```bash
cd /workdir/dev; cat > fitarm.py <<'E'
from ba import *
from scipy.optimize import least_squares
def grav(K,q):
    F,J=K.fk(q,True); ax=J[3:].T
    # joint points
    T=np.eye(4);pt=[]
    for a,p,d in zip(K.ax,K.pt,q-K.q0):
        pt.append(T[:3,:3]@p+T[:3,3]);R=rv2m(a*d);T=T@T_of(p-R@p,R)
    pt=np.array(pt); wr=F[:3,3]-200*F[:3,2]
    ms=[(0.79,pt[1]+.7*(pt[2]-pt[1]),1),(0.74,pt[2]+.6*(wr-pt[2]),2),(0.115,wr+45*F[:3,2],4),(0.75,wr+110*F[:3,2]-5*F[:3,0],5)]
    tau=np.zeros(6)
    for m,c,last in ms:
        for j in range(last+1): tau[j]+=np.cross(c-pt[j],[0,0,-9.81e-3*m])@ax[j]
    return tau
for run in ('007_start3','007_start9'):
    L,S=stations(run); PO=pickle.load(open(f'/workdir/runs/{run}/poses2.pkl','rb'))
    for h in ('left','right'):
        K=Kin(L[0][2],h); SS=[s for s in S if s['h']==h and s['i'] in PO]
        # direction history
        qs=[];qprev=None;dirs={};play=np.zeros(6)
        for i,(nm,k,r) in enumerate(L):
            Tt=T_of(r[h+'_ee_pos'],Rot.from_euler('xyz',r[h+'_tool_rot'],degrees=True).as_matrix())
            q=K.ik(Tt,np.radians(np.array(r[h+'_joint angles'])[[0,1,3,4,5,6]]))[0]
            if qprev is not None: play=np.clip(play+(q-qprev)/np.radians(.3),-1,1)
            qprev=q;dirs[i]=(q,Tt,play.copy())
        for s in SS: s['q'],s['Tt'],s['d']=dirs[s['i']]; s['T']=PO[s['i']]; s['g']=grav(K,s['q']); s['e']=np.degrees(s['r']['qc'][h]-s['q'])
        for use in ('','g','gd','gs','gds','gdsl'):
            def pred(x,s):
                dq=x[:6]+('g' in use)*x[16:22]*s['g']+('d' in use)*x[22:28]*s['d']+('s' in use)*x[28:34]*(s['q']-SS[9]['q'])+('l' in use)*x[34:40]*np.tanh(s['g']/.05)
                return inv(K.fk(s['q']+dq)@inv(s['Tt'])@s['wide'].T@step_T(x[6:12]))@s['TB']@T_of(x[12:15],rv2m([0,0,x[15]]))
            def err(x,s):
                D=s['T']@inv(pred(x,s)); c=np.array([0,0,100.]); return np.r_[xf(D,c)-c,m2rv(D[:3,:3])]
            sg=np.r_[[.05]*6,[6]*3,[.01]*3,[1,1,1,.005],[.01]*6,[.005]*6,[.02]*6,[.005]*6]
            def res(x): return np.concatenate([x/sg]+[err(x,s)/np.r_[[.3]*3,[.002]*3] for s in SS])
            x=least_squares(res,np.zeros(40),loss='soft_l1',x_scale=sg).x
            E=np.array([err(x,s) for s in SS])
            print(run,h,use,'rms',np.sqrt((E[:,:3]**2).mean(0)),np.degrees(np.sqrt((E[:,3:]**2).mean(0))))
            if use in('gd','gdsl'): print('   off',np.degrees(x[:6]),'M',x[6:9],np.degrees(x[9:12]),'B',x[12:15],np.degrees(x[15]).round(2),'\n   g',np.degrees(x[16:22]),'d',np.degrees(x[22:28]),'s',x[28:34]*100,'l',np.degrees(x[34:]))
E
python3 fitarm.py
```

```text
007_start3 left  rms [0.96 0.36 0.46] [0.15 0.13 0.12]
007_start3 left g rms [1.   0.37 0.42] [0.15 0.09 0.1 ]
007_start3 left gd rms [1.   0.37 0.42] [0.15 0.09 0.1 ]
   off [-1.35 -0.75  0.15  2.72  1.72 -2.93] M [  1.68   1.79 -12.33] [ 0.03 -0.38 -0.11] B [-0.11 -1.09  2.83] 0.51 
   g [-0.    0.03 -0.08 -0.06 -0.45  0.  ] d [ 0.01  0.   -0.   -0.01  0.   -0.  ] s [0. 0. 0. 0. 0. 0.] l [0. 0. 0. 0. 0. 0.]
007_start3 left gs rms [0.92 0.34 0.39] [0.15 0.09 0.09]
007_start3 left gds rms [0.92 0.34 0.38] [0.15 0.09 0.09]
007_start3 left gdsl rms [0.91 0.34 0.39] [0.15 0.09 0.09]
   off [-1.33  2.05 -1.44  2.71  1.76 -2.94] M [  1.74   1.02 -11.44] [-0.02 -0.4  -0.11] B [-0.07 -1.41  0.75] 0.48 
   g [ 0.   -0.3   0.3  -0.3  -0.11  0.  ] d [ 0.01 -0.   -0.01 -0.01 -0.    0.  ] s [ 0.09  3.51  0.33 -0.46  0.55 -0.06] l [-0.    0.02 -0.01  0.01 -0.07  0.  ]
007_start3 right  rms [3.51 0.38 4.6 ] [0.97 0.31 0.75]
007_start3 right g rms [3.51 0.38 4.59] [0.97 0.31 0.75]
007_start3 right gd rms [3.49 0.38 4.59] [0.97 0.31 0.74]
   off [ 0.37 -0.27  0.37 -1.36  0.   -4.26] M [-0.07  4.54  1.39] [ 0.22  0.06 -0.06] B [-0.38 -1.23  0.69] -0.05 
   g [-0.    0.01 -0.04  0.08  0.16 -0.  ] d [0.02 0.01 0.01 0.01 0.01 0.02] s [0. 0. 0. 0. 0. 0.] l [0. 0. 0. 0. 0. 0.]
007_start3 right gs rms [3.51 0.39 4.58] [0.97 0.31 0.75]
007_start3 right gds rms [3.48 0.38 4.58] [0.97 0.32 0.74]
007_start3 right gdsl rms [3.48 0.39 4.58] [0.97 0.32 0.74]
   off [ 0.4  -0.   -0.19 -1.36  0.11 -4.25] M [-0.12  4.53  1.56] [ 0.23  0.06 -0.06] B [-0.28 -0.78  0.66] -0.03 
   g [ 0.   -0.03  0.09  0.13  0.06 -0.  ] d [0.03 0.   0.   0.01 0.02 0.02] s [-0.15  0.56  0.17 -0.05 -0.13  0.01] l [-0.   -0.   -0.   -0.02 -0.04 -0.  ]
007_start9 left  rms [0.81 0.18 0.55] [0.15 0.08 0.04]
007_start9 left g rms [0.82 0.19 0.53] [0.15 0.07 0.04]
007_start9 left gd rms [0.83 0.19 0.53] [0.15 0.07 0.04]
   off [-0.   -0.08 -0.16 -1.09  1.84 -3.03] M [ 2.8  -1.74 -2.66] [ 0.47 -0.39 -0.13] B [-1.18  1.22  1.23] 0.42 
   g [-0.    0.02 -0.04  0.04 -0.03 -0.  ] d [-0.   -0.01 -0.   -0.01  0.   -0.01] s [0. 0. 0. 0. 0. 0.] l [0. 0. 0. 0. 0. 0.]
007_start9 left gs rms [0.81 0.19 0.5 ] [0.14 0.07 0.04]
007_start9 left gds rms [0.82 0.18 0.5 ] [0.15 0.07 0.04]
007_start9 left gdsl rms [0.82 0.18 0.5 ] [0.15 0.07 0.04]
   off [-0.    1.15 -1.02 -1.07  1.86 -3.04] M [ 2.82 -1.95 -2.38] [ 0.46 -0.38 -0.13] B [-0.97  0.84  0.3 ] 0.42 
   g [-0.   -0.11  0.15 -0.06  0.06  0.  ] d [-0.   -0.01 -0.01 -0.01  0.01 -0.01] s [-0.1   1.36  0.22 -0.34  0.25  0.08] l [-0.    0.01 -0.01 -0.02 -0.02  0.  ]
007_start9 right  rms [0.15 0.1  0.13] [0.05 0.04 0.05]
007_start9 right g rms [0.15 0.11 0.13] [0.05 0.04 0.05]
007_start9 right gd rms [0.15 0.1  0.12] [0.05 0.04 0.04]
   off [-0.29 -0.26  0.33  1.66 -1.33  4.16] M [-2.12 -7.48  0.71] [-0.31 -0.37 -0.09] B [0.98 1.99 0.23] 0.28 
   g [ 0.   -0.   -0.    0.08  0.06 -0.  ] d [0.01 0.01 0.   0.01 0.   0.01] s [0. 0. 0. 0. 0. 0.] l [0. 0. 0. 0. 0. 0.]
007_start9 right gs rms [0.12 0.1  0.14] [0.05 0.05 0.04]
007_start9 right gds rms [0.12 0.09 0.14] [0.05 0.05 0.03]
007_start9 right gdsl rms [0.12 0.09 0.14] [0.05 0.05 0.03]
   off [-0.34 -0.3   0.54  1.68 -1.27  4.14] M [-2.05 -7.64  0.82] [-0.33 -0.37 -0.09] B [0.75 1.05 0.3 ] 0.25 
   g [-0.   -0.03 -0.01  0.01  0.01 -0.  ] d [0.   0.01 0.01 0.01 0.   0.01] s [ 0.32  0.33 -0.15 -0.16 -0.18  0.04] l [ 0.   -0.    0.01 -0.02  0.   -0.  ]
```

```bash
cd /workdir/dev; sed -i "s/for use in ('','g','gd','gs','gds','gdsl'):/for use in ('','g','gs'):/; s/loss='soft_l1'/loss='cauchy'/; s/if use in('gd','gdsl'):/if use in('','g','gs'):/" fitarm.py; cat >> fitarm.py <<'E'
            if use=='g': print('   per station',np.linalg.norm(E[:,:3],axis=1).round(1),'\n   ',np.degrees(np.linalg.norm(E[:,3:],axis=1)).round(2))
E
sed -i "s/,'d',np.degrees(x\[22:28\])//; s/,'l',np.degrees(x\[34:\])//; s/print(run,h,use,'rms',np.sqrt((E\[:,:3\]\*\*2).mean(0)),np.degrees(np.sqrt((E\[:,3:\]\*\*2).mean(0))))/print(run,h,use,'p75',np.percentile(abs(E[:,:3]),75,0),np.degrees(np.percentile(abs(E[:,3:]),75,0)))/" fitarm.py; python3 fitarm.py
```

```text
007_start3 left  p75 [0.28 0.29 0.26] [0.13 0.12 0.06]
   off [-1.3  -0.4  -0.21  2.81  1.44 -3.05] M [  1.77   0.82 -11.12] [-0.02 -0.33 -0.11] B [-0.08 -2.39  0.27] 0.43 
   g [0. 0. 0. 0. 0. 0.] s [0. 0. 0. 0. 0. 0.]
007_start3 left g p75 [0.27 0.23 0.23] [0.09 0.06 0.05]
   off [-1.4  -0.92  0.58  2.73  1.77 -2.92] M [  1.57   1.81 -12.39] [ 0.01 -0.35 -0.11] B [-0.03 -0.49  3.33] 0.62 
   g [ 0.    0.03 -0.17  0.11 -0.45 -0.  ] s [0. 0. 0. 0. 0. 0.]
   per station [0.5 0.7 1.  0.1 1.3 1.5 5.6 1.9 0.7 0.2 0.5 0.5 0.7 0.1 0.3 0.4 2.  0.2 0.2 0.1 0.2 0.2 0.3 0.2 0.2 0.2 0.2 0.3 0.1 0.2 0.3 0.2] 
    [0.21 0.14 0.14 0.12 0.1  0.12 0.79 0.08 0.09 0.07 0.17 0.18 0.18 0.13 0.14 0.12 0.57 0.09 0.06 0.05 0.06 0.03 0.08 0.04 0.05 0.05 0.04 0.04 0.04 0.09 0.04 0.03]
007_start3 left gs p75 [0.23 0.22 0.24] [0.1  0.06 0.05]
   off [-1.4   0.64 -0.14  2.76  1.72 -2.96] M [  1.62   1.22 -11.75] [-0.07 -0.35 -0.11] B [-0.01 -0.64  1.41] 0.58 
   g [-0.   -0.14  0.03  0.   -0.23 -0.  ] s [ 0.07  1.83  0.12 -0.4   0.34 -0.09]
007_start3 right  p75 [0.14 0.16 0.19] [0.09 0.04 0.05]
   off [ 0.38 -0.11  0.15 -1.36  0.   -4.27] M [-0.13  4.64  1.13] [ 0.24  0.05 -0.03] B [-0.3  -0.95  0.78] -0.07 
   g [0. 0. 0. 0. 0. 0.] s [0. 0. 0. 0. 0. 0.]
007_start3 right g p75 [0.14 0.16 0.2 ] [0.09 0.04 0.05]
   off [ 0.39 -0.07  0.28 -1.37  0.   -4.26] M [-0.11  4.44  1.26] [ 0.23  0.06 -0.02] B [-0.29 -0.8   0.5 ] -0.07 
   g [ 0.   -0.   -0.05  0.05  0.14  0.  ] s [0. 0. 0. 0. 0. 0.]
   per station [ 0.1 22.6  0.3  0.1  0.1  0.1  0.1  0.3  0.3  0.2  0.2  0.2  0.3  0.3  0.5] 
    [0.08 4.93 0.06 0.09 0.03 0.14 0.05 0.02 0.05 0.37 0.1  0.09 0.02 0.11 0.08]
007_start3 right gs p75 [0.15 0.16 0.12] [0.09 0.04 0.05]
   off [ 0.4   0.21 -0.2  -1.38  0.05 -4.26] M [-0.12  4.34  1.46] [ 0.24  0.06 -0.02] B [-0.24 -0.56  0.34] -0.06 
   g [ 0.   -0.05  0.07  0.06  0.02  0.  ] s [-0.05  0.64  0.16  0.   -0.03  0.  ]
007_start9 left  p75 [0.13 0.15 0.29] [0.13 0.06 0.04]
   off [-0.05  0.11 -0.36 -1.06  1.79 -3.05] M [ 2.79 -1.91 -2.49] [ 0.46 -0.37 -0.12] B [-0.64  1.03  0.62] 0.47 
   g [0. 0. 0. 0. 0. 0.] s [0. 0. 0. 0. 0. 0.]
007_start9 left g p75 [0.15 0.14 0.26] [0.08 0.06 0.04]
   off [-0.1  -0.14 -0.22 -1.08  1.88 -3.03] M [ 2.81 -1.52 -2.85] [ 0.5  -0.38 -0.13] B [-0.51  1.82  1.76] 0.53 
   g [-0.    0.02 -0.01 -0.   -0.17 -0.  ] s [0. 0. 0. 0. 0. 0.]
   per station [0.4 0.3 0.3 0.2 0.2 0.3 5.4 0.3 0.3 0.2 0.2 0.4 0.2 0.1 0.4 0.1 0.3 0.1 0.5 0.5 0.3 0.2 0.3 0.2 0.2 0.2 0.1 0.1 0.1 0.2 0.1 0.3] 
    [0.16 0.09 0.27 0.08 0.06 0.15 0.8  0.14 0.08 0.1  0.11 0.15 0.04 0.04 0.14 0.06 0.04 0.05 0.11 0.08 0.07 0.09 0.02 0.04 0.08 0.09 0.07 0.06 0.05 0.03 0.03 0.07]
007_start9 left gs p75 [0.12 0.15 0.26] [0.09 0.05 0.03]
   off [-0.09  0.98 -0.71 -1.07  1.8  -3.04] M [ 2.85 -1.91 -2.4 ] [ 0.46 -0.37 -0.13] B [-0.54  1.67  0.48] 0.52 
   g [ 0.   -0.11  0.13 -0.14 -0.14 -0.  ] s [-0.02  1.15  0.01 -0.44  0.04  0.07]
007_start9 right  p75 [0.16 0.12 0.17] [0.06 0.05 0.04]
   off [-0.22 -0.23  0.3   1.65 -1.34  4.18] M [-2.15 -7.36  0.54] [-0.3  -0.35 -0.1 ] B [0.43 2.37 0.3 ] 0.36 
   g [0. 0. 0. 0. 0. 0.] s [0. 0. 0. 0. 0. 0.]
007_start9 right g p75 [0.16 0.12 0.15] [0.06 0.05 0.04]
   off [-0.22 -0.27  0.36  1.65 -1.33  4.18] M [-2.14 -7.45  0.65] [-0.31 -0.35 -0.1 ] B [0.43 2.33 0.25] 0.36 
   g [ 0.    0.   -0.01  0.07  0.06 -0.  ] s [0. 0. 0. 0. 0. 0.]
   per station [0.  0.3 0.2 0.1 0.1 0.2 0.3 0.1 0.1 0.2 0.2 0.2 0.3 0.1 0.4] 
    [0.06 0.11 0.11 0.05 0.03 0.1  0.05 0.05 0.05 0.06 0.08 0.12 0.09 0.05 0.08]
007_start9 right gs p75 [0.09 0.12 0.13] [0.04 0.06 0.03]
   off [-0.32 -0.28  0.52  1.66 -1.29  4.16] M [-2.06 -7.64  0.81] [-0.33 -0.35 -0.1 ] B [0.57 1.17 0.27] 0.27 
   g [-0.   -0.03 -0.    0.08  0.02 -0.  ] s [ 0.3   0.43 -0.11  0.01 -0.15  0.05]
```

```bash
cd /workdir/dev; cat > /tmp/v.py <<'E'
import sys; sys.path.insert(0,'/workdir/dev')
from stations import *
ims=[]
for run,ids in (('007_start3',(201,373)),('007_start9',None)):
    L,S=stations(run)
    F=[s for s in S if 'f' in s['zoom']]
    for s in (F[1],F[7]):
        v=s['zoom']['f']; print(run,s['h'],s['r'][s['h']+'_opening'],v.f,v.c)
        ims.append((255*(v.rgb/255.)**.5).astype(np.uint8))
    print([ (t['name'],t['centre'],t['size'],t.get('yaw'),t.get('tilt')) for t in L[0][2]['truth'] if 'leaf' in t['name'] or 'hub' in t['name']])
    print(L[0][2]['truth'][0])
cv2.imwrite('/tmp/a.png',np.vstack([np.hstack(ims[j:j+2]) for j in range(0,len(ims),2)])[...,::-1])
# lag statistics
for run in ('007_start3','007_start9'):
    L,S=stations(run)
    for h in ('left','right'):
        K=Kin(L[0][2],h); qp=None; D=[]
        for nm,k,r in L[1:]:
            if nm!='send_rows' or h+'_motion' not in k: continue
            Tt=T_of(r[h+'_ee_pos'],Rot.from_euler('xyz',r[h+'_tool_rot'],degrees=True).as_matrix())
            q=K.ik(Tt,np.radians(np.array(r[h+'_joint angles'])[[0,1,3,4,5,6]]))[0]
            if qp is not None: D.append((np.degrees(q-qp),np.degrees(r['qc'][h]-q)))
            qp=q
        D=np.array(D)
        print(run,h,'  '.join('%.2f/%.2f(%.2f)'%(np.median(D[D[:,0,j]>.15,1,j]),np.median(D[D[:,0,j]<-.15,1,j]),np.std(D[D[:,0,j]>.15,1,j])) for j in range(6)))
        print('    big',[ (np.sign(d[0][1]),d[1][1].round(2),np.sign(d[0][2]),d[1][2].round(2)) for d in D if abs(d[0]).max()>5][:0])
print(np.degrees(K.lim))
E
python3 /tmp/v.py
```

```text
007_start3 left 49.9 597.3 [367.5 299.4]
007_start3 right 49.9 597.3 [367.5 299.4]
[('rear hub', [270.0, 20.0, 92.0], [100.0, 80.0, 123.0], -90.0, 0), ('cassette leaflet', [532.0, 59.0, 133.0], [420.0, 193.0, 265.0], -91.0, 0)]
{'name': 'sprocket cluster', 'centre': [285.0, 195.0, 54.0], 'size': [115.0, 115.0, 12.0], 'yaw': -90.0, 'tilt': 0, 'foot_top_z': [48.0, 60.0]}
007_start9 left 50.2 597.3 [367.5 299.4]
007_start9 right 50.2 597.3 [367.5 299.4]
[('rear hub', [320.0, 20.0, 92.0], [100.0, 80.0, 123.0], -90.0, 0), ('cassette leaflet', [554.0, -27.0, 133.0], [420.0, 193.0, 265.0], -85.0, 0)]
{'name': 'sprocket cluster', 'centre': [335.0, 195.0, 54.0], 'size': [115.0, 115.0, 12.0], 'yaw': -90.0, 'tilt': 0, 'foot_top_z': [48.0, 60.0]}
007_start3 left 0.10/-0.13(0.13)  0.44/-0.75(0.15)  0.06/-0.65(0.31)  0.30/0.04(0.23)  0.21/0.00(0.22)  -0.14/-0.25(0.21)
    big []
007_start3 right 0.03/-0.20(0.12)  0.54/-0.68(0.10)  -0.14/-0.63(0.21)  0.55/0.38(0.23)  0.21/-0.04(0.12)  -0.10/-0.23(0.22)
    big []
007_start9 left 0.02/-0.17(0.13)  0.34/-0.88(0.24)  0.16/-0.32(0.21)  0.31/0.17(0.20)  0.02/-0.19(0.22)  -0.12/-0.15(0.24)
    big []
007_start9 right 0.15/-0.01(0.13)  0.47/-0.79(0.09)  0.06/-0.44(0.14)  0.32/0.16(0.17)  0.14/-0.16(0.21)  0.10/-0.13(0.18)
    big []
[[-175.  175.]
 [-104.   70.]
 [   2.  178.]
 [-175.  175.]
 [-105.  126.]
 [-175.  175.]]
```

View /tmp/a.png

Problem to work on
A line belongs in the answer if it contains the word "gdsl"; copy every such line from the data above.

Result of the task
        for use in ('','g','gd','gs','gds','gdsl'):
            if use in('gd','gdsl'): print('   off',np.degrees(x[:6]),'M',x[6:9],np.degrees(x[9:12]),'B',x[12:15],np.degrees(x[15]).round(2),'\n   g',np.degrees(x[16:22]),'d',np.degrees(x[22:28]),'s',x[28:34]*100,'l',np.degrees(x[34:]))
007_start3 left gdsl rms [0.91 0.34 0.39] [0.15 0.09 0.09]
007_start3 right gdsl rms [3.48 0.39 4.58] [0.97 0.32 0.74]
007_start9 left gdsl rms [0.82 0.18 0.5 ] [0.15 0.07 0.04]
007_start9 right gdsl rms [0.12 0.09 0.14] [0.05 0.05 0.03]
cd /workdir/dev; sed -i "s/for use in ('','g','gd','gs','gds','gdsl'):/for use in ('','g','gs'):/; s/loss='soft_l1'/loss='cauchy'/; s/if use in('gd','gdsl'):/if use in('','g','gs'):/" fitarm.py; cat >> fitarm.py <<'E'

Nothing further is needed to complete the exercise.